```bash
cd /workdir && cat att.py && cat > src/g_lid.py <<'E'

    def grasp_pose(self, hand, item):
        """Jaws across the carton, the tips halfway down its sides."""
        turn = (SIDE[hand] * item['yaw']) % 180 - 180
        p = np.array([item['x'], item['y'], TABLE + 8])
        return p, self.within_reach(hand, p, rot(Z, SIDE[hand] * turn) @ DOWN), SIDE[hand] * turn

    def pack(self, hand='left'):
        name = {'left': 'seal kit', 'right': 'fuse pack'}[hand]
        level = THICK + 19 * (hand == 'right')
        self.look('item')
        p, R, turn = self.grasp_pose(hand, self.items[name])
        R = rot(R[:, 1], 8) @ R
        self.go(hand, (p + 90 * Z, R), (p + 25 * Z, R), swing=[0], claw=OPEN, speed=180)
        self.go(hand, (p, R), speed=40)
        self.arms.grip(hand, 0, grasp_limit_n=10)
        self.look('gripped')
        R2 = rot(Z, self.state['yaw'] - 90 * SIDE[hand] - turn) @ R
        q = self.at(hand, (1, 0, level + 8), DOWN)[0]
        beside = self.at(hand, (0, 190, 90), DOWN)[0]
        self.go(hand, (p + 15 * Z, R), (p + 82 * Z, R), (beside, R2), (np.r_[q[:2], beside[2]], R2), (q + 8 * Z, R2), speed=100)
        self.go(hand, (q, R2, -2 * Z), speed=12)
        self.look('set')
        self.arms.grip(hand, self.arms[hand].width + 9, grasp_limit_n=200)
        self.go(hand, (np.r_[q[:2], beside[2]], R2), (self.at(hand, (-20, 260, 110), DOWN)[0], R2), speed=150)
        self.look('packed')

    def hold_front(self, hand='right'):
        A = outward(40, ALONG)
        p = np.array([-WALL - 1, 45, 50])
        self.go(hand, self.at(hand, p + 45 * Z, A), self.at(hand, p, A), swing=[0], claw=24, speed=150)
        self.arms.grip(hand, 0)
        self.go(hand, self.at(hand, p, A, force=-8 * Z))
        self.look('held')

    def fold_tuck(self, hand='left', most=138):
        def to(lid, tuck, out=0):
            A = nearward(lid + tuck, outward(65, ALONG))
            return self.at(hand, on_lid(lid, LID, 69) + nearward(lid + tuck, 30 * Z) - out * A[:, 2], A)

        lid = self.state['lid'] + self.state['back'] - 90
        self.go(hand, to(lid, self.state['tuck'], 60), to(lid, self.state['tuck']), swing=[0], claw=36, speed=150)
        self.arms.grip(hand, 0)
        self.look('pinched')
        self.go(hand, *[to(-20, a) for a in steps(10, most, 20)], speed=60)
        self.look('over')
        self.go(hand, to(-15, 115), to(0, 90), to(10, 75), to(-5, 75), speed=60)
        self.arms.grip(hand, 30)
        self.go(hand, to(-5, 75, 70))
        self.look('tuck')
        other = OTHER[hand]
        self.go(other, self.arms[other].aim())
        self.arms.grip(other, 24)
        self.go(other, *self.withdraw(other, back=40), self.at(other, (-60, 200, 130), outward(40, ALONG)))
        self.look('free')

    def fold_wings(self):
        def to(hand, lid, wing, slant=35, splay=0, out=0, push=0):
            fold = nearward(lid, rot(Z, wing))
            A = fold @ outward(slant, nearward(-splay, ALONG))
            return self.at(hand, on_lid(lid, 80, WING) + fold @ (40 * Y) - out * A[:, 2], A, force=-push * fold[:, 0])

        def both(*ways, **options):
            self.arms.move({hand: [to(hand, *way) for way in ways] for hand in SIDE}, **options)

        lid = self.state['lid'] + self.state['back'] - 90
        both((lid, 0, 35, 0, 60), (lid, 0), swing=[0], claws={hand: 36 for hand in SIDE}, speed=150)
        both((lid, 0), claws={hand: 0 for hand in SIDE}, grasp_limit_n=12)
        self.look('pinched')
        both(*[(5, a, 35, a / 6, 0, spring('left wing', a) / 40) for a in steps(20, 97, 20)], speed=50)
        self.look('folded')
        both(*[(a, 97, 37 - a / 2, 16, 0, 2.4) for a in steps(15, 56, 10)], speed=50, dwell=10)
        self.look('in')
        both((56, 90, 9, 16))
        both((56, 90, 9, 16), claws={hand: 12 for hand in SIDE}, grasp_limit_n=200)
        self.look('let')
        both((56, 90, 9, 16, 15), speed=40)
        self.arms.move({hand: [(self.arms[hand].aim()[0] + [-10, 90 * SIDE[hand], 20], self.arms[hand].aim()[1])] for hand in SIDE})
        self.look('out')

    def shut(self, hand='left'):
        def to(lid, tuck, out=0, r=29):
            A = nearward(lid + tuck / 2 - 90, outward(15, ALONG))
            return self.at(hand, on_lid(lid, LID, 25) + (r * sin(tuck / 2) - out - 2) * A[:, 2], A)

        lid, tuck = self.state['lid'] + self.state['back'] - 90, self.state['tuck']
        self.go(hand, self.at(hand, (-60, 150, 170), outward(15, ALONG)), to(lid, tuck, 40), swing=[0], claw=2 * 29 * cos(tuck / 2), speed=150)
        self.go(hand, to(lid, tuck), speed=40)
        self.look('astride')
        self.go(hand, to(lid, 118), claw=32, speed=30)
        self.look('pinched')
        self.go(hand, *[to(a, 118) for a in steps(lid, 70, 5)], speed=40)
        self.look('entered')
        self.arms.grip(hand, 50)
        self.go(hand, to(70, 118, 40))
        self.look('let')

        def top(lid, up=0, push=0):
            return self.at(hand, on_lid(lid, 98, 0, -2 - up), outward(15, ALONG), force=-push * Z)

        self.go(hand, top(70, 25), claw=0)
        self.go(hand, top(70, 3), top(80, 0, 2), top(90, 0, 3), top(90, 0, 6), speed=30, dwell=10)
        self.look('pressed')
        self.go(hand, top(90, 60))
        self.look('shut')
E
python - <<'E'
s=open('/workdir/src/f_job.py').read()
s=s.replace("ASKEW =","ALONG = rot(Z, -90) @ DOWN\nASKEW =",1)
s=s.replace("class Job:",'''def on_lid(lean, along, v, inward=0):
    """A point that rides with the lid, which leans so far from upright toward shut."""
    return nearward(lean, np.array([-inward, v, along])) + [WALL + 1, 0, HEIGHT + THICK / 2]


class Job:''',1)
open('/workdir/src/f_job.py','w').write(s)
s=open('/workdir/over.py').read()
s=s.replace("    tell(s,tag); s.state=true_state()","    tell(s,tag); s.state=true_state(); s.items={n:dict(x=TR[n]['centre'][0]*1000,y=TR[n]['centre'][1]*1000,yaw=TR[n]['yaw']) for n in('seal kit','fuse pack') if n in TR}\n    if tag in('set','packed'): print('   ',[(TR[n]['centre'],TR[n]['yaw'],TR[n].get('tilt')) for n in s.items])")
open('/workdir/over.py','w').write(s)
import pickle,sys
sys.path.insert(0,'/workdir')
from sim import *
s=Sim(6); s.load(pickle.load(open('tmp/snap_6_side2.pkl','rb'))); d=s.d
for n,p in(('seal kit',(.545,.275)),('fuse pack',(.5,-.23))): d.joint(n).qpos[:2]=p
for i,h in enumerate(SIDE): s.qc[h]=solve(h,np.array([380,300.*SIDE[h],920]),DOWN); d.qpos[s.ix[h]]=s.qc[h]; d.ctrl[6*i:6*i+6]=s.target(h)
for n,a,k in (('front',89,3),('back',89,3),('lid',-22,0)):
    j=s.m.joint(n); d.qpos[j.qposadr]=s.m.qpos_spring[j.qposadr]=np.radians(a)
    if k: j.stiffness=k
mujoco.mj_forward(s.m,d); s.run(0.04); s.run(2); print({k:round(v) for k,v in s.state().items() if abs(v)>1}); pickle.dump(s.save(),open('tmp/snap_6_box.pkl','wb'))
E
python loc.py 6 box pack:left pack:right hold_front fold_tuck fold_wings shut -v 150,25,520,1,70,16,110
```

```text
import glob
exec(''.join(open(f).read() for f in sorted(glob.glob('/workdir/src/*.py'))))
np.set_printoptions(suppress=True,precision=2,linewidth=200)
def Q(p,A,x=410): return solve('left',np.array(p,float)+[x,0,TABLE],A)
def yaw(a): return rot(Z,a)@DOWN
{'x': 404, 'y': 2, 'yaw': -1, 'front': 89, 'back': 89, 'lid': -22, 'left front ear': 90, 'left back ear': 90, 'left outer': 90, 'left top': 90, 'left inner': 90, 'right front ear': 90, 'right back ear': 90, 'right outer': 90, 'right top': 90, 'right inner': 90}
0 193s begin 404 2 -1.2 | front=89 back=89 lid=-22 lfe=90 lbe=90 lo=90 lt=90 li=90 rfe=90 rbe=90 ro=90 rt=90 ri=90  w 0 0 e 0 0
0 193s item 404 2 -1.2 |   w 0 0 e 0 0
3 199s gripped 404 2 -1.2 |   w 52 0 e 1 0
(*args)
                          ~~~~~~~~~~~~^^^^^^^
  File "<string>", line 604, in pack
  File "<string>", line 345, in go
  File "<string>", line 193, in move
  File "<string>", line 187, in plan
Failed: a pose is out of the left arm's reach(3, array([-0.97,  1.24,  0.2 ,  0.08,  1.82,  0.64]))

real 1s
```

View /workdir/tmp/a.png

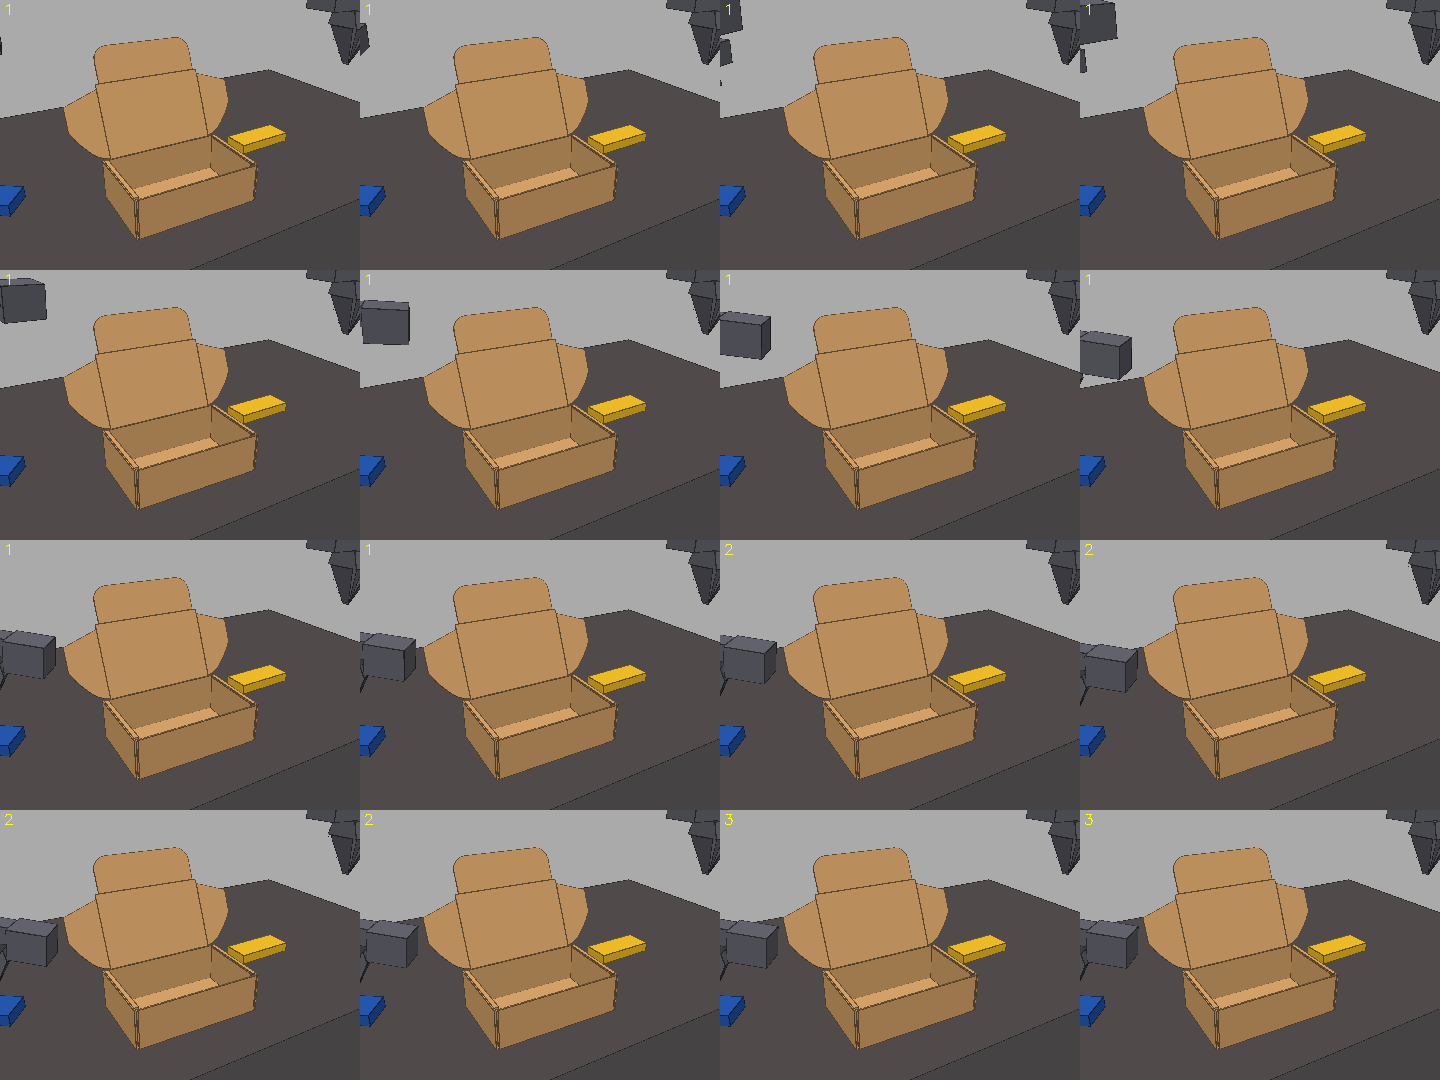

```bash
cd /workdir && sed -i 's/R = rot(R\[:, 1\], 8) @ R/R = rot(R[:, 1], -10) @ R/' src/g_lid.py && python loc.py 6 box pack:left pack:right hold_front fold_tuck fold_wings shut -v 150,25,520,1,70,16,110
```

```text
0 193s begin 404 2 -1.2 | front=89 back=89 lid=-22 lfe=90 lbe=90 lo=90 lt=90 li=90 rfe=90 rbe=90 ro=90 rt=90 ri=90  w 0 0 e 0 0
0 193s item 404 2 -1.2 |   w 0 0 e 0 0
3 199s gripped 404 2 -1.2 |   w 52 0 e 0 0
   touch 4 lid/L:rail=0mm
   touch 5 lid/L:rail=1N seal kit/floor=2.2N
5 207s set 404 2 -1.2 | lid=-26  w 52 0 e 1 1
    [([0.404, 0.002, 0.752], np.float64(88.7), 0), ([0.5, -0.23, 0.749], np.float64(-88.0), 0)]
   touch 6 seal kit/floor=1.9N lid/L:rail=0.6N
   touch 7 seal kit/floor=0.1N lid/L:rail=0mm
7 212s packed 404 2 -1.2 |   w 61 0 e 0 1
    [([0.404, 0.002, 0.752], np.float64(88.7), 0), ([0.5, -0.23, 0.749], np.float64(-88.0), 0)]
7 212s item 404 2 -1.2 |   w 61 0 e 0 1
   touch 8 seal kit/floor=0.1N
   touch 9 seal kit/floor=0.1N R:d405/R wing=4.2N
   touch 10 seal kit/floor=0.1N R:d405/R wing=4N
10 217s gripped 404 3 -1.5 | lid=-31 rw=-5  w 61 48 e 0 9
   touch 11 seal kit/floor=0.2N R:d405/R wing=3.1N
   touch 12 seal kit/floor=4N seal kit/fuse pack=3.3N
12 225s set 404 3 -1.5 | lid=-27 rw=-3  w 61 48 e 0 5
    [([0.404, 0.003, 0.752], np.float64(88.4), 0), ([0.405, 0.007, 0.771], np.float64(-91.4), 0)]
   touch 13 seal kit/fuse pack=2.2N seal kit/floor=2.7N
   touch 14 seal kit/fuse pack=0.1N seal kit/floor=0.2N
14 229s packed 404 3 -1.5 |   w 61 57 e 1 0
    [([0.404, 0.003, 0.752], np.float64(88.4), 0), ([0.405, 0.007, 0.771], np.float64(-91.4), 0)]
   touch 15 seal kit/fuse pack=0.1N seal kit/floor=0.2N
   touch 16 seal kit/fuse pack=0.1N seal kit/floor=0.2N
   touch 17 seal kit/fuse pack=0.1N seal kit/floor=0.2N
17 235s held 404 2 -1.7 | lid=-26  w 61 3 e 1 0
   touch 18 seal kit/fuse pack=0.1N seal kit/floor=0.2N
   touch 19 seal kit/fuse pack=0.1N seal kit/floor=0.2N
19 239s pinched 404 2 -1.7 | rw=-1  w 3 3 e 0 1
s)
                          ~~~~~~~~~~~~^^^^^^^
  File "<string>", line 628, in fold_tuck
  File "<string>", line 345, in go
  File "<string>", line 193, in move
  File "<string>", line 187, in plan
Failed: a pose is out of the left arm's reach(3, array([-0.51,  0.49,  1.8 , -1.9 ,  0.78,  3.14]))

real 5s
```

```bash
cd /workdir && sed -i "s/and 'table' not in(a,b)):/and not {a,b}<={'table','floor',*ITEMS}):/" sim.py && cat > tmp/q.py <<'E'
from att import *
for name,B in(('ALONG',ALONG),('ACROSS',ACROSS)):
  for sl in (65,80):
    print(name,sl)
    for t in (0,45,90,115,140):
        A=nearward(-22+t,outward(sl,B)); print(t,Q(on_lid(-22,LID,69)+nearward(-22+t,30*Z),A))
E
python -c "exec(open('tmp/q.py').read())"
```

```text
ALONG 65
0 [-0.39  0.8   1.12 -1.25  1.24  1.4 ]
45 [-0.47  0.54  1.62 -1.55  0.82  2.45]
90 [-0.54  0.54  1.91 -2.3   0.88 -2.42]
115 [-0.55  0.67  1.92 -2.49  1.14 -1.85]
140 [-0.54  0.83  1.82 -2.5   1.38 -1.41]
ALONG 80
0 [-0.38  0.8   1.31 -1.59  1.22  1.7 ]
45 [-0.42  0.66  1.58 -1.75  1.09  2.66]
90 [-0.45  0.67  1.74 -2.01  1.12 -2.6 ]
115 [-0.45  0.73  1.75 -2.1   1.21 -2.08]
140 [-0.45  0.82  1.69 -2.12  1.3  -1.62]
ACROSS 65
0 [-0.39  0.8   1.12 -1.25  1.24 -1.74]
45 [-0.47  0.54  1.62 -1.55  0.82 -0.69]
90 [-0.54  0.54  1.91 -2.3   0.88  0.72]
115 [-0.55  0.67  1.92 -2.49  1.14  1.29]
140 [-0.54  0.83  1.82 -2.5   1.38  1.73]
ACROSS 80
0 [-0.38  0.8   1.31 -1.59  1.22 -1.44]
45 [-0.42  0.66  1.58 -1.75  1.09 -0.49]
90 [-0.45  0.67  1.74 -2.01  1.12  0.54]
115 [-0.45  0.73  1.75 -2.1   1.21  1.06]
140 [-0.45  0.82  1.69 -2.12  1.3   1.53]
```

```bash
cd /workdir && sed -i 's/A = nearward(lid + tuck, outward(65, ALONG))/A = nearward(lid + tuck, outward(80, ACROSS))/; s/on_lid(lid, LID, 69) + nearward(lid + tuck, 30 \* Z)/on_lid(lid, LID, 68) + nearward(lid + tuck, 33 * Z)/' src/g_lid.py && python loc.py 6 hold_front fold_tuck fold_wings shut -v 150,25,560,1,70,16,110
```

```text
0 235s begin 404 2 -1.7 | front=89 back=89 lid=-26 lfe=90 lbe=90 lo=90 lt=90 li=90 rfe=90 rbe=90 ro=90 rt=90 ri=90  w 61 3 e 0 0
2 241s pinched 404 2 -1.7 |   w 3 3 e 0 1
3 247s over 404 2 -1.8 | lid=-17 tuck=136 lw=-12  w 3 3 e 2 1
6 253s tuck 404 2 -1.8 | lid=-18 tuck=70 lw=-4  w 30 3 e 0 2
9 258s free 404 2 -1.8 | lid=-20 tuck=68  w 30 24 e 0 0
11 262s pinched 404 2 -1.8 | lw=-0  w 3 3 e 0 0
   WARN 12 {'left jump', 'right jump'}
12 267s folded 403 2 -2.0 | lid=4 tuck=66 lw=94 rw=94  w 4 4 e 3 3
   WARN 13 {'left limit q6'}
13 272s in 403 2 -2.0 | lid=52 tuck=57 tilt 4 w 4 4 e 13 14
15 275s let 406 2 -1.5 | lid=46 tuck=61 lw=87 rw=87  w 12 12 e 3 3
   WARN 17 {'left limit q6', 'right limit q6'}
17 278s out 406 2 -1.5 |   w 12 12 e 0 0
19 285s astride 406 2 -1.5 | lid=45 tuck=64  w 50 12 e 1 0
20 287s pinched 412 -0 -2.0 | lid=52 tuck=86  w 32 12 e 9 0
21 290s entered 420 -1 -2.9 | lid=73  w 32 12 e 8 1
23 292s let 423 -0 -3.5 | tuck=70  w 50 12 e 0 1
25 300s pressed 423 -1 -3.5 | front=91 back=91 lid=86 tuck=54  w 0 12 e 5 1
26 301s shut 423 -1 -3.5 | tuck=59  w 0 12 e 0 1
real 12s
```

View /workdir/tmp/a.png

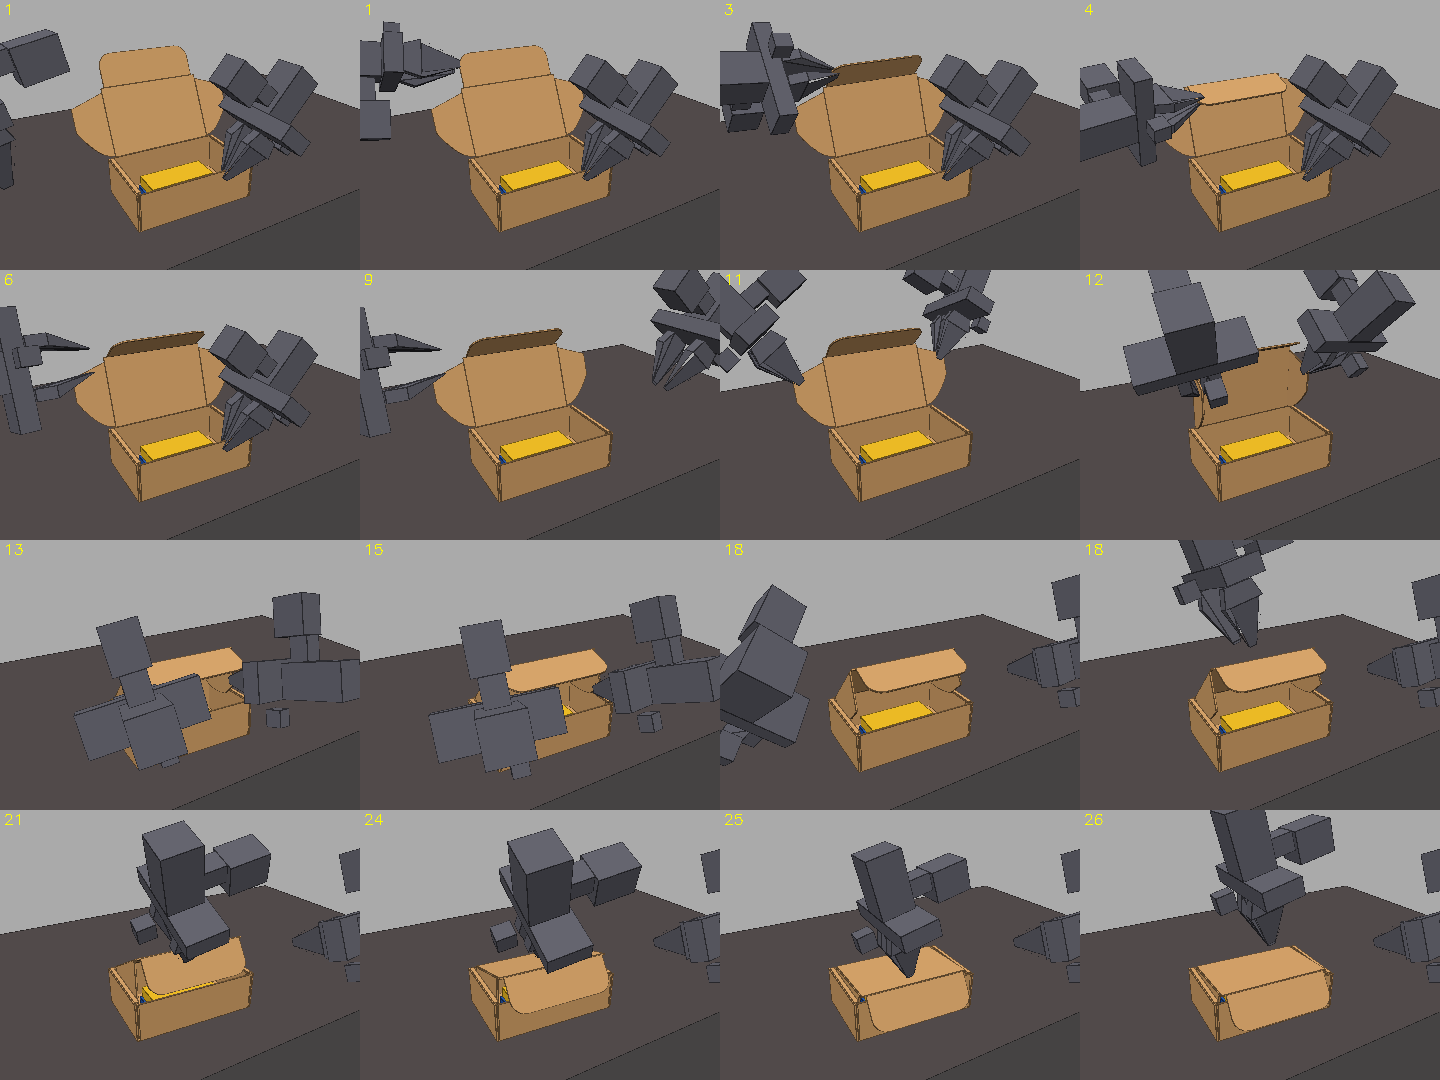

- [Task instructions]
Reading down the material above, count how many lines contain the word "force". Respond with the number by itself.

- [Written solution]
3